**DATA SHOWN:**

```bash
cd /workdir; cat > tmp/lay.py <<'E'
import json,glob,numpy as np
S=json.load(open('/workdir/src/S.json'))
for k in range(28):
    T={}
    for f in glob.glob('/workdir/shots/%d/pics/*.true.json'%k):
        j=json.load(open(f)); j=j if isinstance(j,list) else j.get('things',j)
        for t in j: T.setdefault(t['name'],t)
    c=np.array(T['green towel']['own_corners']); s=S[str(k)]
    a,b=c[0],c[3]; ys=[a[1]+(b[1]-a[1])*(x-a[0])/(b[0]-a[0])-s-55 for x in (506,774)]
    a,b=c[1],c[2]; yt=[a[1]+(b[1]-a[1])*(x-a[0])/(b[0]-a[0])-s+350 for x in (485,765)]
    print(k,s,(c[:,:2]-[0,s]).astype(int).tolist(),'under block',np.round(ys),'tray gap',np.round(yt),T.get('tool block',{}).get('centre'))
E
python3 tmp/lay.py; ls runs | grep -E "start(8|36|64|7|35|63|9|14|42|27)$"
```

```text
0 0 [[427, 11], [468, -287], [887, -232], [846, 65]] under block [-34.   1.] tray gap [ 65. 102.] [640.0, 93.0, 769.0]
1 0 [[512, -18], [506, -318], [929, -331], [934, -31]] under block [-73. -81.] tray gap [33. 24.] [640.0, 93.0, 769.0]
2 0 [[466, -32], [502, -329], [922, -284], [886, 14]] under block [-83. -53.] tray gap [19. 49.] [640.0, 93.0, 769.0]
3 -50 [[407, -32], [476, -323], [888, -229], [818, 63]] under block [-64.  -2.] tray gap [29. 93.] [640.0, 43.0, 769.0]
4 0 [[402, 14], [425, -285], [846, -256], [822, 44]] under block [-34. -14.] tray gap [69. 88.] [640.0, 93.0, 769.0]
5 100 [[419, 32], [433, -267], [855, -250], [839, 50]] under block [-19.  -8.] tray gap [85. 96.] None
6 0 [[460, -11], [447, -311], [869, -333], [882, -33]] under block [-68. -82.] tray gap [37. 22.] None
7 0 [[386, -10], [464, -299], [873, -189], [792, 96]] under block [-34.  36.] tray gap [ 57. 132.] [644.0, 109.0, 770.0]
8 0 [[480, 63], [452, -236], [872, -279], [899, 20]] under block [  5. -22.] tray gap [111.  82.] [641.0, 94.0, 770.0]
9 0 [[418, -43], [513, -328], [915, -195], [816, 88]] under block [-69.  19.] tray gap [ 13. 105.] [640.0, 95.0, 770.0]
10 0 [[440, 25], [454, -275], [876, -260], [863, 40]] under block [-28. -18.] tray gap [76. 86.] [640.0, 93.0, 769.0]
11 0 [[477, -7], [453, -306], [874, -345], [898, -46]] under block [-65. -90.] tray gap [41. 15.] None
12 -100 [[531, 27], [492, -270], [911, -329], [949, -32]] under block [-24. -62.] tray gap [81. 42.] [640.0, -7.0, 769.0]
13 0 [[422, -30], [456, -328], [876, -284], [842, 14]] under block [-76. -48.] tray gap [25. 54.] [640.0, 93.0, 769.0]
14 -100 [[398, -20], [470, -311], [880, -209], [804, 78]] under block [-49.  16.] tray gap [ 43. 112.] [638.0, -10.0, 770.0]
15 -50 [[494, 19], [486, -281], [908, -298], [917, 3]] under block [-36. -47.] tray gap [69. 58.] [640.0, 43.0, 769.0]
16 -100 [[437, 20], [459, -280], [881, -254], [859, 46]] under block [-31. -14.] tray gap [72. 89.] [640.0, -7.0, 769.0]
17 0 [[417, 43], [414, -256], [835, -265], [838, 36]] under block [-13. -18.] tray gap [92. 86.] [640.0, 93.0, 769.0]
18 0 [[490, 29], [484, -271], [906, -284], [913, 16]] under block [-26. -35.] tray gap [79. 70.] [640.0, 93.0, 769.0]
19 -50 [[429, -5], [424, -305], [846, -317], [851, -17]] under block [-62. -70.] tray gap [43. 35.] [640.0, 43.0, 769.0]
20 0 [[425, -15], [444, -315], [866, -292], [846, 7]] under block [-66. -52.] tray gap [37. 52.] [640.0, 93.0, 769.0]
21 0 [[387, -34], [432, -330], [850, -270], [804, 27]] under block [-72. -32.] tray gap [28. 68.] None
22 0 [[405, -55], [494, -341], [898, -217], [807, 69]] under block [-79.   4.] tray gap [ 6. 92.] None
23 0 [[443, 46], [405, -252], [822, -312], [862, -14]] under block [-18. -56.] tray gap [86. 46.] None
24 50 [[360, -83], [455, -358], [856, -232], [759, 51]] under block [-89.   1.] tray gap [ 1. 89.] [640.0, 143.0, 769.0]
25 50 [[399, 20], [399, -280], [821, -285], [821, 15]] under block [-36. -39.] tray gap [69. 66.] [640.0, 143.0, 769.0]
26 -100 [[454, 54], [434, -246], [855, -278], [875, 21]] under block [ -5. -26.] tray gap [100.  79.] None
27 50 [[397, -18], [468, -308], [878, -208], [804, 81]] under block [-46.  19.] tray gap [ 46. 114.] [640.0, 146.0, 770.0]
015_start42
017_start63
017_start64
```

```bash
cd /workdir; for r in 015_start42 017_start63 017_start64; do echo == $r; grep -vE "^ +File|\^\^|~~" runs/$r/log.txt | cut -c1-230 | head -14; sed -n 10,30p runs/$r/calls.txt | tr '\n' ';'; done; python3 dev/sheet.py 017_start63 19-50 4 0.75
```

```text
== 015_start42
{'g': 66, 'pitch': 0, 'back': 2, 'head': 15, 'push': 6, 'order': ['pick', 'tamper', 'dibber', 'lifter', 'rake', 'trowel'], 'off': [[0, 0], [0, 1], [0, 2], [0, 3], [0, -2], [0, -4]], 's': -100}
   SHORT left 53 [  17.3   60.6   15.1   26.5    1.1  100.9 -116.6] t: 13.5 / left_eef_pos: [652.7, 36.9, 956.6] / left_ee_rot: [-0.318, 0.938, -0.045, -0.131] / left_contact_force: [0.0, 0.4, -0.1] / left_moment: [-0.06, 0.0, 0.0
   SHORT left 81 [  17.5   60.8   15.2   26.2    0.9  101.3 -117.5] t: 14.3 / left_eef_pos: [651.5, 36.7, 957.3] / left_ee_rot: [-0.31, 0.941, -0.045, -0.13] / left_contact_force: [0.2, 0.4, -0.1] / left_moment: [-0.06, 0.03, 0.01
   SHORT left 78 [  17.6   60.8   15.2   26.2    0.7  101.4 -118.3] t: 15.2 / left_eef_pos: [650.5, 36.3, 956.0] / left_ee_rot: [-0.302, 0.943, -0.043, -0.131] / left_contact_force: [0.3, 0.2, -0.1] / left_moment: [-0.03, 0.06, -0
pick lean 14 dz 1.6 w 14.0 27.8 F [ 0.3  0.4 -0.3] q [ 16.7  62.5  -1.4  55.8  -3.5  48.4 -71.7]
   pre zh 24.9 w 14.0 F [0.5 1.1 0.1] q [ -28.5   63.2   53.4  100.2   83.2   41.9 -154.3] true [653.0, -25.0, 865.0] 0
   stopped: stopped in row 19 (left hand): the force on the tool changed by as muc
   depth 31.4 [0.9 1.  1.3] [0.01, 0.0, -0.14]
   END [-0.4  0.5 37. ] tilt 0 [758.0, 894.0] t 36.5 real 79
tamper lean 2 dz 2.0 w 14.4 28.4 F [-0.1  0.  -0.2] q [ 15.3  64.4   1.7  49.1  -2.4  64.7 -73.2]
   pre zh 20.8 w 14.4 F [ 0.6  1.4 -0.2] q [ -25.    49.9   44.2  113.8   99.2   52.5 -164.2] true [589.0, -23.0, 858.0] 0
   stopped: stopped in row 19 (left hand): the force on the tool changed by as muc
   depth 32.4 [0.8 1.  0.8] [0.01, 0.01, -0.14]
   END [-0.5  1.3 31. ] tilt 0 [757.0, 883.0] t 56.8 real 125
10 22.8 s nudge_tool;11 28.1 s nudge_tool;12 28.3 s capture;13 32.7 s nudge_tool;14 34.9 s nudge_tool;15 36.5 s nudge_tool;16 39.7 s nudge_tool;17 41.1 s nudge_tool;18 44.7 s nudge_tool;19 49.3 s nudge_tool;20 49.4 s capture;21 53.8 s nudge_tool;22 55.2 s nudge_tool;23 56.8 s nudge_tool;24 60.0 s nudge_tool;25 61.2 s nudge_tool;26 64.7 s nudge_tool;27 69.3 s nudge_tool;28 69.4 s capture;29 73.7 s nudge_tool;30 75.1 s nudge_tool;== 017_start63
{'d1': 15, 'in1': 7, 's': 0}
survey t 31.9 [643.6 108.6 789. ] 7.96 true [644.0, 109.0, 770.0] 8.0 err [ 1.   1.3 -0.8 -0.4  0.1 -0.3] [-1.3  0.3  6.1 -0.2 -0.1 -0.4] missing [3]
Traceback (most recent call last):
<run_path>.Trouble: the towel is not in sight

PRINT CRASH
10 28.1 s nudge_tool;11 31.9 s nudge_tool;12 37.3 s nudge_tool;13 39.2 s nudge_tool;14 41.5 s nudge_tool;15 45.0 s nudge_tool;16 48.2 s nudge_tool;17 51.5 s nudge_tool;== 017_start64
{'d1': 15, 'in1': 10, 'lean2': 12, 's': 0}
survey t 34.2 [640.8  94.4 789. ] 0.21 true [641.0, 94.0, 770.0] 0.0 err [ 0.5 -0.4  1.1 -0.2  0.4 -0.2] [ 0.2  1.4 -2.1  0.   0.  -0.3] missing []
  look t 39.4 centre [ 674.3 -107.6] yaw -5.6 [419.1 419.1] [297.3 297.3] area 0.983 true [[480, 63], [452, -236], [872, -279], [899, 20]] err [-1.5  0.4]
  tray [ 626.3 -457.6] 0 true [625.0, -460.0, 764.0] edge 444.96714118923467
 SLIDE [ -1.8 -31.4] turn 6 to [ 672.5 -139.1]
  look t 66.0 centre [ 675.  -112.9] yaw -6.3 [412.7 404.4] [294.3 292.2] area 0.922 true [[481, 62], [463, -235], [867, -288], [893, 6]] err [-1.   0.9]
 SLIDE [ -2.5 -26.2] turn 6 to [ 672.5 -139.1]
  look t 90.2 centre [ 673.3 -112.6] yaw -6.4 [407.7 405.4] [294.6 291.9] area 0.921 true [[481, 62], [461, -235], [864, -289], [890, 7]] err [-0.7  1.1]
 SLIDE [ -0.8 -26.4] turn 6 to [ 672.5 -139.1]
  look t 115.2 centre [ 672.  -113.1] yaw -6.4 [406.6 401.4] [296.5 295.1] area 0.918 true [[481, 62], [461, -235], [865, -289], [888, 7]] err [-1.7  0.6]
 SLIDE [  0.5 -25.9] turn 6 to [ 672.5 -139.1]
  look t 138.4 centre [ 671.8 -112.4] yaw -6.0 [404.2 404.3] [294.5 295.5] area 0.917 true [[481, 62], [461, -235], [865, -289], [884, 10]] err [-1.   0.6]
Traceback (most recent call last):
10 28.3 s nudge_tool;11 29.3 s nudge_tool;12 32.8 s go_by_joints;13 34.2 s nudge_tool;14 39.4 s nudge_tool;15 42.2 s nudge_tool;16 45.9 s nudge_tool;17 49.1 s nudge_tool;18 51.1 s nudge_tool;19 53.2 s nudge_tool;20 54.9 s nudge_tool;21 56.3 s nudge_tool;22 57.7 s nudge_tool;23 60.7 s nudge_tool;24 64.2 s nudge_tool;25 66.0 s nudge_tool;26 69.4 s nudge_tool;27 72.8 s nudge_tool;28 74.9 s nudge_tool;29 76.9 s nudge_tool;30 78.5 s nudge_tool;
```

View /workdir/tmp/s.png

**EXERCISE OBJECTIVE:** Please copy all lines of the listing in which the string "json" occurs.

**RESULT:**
import json,glob,numpy as np
S=json.load(open('/workdir/src/S.json'))
    for f in glob.glob('/workdir/shots/%d/pics/*.true.json'%k):
        j=json.load(open(f)); j=j if isinstance(j,list) else j.get('things',j)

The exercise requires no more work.